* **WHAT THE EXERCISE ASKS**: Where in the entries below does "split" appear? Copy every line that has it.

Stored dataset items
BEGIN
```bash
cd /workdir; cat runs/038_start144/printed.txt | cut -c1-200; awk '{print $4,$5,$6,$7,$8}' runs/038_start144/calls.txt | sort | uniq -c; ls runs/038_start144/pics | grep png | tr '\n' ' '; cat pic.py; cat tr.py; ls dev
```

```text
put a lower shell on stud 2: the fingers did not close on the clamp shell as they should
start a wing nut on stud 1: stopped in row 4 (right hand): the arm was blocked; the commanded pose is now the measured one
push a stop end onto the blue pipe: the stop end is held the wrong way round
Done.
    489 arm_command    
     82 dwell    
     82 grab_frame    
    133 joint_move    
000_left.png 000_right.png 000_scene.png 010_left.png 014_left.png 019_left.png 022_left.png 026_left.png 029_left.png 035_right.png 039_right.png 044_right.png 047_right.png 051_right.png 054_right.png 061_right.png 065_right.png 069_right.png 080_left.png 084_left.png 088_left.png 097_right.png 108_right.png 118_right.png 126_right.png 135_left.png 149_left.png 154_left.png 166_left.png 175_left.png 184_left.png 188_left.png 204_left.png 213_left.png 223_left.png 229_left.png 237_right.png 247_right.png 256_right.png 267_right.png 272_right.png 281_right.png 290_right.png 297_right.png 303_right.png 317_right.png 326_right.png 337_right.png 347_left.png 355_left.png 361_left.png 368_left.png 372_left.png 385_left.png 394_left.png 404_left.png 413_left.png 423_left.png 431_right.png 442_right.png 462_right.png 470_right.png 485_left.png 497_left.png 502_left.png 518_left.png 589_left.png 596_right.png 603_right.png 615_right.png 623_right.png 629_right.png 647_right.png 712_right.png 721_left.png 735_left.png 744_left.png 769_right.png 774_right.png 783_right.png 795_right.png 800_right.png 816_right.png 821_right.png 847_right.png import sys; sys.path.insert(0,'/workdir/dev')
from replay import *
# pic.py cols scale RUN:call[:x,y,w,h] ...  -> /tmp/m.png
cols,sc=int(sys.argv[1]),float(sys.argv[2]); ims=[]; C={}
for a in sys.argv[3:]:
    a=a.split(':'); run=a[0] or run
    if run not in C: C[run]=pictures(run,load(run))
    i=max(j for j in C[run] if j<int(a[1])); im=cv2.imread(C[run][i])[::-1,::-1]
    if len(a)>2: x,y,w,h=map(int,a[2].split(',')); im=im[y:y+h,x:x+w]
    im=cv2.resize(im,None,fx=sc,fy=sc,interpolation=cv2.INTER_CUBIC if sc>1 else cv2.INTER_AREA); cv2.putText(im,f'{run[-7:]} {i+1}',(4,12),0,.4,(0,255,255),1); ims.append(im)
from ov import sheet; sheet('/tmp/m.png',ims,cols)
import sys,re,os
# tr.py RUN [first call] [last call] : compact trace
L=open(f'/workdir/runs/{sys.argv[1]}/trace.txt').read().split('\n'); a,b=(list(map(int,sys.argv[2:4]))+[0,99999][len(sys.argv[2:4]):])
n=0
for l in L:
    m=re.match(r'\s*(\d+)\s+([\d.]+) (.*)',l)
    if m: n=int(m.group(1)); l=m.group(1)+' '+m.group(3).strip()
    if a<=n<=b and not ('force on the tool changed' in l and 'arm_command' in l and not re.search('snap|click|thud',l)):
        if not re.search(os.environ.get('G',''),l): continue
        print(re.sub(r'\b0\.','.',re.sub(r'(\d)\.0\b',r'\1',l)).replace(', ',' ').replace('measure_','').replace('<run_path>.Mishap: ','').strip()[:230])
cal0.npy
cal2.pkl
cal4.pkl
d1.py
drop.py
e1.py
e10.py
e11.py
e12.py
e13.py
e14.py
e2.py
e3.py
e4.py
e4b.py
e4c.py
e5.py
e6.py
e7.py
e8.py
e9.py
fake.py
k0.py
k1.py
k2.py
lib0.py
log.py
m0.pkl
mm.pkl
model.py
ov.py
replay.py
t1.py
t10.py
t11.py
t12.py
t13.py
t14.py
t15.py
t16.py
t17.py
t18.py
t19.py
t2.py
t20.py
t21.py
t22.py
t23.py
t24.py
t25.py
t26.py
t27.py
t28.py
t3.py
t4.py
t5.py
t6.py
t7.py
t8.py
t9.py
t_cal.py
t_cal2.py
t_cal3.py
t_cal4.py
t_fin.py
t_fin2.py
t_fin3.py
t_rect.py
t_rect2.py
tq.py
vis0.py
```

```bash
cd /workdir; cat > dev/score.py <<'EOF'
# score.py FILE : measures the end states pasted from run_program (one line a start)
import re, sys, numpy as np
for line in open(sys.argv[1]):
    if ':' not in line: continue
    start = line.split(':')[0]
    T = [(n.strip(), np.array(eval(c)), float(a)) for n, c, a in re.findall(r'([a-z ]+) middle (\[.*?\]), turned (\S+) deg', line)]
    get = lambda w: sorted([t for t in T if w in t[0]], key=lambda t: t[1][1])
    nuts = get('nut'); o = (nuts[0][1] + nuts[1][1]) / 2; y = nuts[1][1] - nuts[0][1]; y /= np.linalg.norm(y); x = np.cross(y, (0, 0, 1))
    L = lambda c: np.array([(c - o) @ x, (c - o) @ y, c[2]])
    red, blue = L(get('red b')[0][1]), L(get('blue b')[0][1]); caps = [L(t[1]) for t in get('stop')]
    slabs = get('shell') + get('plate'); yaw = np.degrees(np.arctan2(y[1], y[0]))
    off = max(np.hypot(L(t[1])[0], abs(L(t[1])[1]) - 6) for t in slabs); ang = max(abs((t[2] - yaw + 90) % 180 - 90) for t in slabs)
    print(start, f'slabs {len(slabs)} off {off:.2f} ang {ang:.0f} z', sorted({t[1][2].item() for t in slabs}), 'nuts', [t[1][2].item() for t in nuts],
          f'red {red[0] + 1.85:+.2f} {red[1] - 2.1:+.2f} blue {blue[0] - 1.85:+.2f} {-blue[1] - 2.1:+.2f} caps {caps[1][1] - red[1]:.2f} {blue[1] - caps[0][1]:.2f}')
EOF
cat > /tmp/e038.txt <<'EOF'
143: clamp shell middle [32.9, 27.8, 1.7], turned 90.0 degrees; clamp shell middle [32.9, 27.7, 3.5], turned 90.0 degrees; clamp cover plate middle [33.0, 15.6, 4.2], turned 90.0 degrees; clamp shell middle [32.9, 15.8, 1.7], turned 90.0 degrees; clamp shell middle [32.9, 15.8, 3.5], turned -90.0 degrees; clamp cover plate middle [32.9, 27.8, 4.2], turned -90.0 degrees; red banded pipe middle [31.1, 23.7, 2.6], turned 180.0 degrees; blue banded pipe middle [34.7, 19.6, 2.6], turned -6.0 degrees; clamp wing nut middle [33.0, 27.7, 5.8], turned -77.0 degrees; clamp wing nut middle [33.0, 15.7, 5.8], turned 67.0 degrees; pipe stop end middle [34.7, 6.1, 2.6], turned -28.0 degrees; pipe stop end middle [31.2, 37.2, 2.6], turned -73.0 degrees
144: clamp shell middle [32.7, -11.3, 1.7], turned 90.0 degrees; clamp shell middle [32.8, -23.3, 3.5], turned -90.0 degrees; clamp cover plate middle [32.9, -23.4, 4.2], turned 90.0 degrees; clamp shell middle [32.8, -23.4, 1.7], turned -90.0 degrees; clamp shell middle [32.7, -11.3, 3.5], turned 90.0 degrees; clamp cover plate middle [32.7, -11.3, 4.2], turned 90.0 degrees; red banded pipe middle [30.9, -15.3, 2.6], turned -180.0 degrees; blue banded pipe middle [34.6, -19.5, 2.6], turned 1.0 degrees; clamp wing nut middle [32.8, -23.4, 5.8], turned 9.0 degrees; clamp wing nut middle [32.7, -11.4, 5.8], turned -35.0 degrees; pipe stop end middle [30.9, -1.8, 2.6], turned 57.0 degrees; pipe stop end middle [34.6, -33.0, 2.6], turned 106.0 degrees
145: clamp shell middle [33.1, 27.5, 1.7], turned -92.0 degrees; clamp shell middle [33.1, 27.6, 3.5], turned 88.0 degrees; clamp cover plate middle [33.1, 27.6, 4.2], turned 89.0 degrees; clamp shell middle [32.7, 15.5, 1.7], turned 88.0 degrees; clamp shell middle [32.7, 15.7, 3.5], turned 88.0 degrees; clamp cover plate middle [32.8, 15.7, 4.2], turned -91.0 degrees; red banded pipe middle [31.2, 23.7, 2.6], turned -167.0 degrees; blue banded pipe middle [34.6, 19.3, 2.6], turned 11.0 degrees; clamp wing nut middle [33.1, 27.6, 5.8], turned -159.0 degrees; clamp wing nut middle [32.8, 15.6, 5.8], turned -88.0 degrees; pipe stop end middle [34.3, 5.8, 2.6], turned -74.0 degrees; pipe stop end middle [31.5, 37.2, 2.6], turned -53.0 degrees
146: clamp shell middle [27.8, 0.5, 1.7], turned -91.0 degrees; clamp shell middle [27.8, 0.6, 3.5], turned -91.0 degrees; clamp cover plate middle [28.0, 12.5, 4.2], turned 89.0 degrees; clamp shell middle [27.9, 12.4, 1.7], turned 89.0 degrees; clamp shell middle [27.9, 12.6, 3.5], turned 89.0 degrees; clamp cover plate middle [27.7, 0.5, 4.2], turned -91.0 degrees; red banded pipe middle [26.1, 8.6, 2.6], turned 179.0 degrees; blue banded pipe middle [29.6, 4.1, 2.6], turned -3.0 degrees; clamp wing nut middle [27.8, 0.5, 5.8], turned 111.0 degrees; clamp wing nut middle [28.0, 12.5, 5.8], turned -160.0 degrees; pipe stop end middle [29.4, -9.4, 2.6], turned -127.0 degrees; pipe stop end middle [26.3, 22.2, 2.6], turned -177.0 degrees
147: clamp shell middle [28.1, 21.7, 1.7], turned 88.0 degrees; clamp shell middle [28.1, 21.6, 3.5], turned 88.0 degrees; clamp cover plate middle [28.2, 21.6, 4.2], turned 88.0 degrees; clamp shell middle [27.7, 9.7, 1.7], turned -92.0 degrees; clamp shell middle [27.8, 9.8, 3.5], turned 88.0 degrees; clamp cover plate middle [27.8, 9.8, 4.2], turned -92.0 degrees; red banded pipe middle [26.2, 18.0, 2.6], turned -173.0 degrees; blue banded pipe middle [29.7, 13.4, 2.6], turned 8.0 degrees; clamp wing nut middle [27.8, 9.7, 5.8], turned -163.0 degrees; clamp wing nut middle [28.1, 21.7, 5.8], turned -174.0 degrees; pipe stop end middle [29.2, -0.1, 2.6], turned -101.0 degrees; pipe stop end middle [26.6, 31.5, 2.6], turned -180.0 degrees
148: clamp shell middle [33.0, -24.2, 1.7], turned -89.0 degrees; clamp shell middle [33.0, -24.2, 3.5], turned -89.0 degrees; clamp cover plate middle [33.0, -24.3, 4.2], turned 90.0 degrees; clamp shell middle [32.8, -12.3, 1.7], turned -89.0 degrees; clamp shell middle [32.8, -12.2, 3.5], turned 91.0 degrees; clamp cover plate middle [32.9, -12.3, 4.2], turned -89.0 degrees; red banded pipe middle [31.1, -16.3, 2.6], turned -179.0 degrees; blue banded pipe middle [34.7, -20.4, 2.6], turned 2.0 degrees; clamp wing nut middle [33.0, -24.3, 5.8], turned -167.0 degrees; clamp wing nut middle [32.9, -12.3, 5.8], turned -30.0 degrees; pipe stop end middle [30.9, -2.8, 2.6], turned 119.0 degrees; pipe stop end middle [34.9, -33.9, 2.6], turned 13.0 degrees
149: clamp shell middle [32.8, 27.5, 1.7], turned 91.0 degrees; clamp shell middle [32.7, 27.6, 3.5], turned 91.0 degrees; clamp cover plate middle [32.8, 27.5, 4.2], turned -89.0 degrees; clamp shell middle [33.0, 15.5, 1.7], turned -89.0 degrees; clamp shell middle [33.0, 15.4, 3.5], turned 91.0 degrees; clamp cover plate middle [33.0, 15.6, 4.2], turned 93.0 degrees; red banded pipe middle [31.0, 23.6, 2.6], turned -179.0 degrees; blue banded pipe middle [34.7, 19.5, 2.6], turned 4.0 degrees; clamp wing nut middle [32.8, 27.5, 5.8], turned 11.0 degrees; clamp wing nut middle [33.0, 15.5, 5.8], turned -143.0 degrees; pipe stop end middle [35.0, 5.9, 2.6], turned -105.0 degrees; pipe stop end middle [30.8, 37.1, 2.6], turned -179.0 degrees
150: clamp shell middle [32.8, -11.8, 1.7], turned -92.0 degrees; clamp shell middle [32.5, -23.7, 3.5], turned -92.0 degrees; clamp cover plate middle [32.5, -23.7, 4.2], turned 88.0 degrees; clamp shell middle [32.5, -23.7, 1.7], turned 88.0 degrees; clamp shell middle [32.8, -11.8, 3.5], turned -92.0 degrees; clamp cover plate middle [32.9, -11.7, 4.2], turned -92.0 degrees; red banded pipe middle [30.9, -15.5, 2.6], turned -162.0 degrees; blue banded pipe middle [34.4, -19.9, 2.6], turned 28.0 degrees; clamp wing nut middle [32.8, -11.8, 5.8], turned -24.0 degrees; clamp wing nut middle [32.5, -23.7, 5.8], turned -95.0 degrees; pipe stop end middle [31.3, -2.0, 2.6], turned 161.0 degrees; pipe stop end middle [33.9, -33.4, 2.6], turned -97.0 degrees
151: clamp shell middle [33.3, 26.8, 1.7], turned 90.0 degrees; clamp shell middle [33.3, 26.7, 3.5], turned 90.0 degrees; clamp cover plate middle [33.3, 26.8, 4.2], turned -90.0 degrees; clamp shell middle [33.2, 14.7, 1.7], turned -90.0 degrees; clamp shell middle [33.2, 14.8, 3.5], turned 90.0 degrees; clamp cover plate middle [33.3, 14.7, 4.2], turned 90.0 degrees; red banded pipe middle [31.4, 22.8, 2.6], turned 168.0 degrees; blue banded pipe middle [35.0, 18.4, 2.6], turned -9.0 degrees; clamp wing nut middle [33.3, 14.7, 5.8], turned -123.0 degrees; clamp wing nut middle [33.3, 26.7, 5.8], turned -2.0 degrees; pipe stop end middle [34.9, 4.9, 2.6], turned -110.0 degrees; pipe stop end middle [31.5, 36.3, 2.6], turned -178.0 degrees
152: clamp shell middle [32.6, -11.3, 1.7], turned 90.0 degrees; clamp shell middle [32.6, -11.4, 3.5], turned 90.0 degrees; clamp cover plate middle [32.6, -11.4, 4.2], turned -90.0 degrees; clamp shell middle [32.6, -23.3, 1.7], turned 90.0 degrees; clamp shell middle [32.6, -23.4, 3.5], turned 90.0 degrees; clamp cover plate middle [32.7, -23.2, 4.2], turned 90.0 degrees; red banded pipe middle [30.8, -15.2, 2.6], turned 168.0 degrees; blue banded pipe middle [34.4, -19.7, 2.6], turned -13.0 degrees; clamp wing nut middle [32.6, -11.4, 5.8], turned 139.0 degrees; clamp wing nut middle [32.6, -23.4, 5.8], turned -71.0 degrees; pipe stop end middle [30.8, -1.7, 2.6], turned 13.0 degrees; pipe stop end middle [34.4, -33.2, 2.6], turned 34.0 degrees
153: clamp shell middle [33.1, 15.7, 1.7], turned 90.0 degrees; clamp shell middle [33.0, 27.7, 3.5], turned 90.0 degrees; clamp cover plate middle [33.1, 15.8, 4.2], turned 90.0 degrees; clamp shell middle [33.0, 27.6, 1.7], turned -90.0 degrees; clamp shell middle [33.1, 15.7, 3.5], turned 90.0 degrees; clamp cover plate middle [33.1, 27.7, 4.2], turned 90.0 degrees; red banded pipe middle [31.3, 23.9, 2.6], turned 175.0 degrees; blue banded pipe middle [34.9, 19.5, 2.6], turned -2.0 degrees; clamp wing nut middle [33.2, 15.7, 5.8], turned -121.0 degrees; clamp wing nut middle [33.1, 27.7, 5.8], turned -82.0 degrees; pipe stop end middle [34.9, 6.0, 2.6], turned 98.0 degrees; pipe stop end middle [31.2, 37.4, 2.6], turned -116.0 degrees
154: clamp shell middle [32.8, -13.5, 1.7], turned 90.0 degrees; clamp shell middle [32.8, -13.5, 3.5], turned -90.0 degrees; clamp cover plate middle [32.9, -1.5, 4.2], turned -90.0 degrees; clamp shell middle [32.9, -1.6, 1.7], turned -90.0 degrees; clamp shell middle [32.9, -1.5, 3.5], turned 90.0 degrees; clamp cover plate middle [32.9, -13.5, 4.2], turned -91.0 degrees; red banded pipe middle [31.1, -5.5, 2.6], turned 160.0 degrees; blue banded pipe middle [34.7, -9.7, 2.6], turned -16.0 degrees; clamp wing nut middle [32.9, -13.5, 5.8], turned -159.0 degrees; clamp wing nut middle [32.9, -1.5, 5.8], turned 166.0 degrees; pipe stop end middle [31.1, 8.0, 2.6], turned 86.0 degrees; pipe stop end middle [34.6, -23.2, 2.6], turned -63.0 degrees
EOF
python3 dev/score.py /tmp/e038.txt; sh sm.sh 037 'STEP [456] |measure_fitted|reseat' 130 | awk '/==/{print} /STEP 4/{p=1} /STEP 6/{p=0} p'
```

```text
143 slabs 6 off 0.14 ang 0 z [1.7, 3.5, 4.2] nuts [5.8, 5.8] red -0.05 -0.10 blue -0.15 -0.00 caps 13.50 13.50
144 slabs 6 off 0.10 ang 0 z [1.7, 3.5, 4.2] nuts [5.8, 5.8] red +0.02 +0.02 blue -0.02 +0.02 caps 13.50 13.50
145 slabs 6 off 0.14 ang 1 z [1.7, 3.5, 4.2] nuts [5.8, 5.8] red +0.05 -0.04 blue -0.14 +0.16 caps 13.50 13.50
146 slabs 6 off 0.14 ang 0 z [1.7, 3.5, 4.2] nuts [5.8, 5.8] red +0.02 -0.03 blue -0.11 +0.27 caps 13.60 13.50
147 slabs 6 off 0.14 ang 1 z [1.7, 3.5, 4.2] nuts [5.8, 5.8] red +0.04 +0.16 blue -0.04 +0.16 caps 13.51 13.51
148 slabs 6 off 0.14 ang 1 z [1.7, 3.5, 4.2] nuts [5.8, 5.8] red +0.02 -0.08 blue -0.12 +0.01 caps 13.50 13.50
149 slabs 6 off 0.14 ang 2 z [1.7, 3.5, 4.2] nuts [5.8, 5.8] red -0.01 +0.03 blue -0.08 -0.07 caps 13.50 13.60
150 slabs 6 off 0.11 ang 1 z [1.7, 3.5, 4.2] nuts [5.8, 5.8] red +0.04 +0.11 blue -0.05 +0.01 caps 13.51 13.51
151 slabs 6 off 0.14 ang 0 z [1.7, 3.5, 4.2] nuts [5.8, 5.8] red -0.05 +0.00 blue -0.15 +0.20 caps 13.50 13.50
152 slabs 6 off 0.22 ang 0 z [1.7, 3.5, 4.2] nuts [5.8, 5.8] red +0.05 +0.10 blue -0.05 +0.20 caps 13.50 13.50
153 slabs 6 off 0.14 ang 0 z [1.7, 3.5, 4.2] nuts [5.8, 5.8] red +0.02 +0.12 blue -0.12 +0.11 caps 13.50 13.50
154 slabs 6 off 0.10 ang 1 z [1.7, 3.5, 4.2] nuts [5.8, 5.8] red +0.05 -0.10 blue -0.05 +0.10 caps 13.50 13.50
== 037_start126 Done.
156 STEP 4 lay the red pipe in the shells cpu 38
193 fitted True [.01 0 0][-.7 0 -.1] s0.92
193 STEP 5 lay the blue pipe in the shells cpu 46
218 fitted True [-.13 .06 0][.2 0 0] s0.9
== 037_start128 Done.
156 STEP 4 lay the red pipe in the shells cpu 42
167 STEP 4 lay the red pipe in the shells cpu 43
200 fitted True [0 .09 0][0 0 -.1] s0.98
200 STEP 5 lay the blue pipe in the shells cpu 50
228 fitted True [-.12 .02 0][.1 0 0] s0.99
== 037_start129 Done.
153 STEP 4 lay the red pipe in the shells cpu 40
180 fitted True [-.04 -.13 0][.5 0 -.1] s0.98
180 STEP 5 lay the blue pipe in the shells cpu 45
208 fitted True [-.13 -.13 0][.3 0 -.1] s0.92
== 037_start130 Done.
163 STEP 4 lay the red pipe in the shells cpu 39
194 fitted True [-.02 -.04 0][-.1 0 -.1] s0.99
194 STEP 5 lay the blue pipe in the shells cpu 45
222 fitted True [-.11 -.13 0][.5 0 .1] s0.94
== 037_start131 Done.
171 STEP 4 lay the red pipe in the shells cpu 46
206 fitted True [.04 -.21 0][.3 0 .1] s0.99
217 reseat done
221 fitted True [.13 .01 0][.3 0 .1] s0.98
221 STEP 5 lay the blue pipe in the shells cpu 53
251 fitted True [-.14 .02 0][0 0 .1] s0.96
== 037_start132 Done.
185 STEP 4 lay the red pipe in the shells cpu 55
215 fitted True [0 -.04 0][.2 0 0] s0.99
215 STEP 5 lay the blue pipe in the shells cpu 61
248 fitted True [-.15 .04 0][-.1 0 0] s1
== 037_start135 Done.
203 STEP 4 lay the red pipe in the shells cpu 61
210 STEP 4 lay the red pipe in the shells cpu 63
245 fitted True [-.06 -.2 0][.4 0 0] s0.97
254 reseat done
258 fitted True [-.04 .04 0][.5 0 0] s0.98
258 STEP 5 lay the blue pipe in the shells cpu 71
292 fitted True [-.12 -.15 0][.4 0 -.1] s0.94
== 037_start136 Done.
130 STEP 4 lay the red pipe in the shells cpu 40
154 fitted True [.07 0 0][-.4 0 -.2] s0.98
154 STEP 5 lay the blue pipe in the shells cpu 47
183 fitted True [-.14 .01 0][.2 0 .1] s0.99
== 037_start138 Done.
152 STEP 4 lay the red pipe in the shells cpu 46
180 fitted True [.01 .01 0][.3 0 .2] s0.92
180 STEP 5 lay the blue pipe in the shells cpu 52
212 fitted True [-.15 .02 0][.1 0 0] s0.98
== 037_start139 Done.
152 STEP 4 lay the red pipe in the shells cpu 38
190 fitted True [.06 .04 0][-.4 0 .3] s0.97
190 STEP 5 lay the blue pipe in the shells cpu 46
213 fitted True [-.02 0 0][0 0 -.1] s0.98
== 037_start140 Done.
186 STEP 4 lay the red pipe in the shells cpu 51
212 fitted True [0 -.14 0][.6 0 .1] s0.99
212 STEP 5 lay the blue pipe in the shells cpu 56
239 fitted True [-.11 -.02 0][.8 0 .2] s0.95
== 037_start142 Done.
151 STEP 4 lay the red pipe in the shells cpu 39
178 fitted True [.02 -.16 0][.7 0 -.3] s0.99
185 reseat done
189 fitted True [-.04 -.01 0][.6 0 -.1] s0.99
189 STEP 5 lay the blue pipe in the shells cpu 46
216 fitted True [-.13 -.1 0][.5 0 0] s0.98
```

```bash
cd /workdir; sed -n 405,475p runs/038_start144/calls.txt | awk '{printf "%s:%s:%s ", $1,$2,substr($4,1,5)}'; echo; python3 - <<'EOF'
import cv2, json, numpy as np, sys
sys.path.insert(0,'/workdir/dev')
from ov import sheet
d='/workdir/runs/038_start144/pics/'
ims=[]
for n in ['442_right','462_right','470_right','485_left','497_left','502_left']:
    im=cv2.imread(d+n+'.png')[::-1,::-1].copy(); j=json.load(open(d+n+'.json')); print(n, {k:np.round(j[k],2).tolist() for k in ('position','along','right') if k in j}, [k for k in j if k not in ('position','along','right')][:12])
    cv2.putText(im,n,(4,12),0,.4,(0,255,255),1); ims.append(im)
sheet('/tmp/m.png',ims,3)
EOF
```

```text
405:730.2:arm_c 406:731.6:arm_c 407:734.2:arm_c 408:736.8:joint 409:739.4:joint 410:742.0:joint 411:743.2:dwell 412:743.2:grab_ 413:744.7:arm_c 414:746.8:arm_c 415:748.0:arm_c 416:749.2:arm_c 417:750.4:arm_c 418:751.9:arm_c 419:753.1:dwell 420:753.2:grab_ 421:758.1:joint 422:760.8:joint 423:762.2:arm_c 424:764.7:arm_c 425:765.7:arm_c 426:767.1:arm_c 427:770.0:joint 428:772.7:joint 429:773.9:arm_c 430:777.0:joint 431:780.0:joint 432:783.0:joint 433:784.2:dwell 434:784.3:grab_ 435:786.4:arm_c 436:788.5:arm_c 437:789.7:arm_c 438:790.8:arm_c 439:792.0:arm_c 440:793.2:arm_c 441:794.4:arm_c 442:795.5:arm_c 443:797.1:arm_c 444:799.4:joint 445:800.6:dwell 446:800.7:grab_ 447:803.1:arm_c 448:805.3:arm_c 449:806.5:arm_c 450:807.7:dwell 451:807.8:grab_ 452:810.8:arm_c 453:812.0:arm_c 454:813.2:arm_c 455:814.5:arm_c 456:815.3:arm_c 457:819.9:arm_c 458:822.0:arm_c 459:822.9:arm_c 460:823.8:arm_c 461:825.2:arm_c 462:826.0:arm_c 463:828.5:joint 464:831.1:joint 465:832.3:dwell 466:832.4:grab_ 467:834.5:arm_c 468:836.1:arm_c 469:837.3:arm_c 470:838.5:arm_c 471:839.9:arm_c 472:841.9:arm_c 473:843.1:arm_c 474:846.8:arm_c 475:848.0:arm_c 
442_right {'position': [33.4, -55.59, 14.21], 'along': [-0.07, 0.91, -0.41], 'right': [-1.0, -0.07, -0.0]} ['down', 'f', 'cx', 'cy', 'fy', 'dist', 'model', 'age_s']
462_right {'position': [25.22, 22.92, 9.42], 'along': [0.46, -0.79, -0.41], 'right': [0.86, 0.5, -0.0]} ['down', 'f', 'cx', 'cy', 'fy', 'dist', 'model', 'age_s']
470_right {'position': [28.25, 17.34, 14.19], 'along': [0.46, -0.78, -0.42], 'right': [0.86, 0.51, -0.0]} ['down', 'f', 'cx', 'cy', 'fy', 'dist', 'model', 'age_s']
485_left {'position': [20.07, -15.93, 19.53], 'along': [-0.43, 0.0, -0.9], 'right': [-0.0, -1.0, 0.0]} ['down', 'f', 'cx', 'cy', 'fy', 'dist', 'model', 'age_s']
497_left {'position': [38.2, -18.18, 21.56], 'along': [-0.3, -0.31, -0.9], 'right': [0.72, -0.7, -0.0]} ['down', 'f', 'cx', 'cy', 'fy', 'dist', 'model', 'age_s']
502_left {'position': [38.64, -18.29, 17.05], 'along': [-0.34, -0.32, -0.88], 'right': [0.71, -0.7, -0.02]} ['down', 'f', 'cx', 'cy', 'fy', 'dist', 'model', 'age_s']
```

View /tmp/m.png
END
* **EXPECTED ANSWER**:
    a=a.split(':'); run=a[0] or run
    if len(a)>2: x,y,w,h=map(int,a[2].split(',')); im=im[y:y+h,x:x+w]
L=open(f'/workdir/runs/{sys.argv[1]}/trace.txt').read().split('\n'); a,b=(list(map(int,sys.argv[2:4]))+[0,99999][len(sys.argv[2:4]):])
    start = line.split(':')[0]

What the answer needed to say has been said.